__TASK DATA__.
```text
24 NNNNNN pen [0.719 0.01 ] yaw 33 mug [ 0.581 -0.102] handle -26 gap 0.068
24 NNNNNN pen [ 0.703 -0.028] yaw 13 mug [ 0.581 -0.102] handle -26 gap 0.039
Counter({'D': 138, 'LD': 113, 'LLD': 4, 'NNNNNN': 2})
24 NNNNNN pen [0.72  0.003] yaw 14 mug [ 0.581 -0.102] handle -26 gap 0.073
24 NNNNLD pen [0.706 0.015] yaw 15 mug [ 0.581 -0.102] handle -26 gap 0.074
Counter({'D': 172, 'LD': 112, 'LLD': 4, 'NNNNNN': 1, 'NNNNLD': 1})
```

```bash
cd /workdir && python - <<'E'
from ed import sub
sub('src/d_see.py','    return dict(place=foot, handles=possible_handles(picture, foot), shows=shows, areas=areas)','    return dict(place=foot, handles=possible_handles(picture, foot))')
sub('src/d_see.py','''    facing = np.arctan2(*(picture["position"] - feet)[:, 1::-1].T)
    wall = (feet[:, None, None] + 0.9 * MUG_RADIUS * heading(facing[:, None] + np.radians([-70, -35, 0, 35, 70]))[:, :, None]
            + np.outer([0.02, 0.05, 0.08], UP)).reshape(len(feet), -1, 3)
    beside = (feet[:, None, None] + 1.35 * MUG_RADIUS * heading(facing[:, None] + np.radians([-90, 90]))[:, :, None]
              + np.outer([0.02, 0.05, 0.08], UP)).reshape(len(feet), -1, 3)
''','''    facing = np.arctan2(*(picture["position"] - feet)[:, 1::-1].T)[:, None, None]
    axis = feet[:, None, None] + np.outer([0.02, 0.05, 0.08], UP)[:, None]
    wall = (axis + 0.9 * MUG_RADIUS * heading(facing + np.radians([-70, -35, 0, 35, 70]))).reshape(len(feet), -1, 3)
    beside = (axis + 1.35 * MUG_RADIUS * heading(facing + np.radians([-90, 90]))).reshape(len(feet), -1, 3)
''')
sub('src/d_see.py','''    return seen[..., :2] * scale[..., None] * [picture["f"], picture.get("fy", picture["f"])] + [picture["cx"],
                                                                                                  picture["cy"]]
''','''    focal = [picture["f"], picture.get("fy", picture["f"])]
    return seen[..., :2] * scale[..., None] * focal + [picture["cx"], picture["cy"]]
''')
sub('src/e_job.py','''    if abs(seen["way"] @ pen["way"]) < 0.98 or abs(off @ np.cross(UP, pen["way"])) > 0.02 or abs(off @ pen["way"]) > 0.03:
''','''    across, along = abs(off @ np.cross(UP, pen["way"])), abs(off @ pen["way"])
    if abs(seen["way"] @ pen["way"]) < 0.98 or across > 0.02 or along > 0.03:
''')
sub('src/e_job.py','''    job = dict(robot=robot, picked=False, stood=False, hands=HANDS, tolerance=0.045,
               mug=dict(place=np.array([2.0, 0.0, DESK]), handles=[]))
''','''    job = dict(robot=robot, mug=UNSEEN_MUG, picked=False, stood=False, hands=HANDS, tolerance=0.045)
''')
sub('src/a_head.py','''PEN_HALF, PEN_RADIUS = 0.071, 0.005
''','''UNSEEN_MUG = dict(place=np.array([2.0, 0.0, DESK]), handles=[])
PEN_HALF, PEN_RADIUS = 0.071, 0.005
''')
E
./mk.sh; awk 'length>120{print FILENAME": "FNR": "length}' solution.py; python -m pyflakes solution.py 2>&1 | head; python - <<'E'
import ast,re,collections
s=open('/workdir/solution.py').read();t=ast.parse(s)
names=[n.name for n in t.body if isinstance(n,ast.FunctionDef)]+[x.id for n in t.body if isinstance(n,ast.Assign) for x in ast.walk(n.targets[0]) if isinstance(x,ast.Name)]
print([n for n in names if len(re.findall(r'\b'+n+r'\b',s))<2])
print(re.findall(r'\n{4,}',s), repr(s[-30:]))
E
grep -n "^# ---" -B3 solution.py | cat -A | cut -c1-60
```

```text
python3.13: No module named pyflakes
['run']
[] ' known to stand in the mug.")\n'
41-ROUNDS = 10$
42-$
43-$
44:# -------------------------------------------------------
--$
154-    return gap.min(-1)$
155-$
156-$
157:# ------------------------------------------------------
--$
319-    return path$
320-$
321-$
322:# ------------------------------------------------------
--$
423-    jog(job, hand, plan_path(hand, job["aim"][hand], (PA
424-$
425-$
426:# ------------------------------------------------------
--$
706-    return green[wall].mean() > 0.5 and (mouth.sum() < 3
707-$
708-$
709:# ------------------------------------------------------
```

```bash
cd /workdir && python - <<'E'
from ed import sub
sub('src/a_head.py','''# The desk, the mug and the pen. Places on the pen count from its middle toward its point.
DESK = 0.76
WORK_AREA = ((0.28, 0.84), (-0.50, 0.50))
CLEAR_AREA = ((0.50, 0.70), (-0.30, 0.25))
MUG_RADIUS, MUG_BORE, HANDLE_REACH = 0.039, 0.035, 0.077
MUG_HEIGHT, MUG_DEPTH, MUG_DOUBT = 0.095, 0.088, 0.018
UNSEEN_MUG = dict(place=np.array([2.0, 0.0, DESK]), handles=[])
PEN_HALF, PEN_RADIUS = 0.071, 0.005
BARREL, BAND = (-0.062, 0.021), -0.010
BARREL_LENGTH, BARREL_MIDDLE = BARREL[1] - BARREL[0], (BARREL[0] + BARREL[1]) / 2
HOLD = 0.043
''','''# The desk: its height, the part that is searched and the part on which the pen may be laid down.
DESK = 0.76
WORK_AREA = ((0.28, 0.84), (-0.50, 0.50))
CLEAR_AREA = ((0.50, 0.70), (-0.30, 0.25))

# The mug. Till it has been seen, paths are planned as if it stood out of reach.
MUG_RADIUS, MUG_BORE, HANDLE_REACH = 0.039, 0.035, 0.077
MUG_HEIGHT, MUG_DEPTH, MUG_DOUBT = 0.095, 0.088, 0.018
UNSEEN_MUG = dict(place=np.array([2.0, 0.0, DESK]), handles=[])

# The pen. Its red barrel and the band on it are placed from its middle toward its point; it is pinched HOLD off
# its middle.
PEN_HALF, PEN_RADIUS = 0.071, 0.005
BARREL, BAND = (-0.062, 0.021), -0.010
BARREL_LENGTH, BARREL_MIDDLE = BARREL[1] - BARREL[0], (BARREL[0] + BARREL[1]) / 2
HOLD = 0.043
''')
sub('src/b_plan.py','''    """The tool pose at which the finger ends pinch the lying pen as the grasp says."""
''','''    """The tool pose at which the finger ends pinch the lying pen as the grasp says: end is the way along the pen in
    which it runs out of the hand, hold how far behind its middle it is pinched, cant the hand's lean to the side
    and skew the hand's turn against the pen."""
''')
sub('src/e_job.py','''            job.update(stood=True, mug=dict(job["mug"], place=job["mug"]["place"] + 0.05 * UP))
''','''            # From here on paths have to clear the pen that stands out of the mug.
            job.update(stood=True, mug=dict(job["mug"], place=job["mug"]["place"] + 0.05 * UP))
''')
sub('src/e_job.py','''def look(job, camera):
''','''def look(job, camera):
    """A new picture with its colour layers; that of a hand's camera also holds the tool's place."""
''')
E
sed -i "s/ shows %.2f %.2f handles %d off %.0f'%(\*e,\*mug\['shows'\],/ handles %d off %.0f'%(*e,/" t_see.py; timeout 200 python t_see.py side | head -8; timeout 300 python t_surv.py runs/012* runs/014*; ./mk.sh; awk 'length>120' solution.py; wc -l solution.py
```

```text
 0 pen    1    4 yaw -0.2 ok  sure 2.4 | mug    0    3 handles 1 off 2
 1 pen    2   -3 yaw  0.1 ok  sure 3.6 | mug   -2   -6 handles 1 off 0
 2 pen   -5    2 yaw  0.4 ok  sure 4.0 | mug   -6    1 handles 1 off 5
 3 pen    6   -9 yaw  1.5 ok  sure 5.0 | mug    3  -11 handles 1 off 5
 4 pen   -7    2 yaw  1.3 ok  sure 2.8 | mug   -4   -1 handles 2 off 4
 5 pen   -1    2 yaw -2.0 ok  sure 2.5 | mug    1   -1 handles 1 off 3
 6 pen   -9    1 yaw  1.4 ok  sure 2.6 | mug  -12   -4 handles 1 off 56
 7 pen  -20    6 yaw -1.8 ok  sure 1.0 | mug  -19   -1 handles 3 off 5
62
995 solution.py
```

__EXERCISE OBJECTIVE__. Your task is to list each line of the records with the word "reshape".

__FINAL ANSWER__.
            + np.outer([0.02, 0.05, 0.08], UP)).reshape(len(feet), -1, 3)
              + np.outer([0.02, 0.05, 0.08], UP)).reshape(len(feet), -1, 3)
    wall = (axis + 0.9 * MUG_RADIUS * heading(facing + np.radians([-70, -35, 0, 35, 70]))).reshape(len(feet), -1, 3)
    beside = (axis + 1.35 * MUG_RADIUS * heading(facing + np.radians([-90, 90]))).reshape(len(feet), -1, 3)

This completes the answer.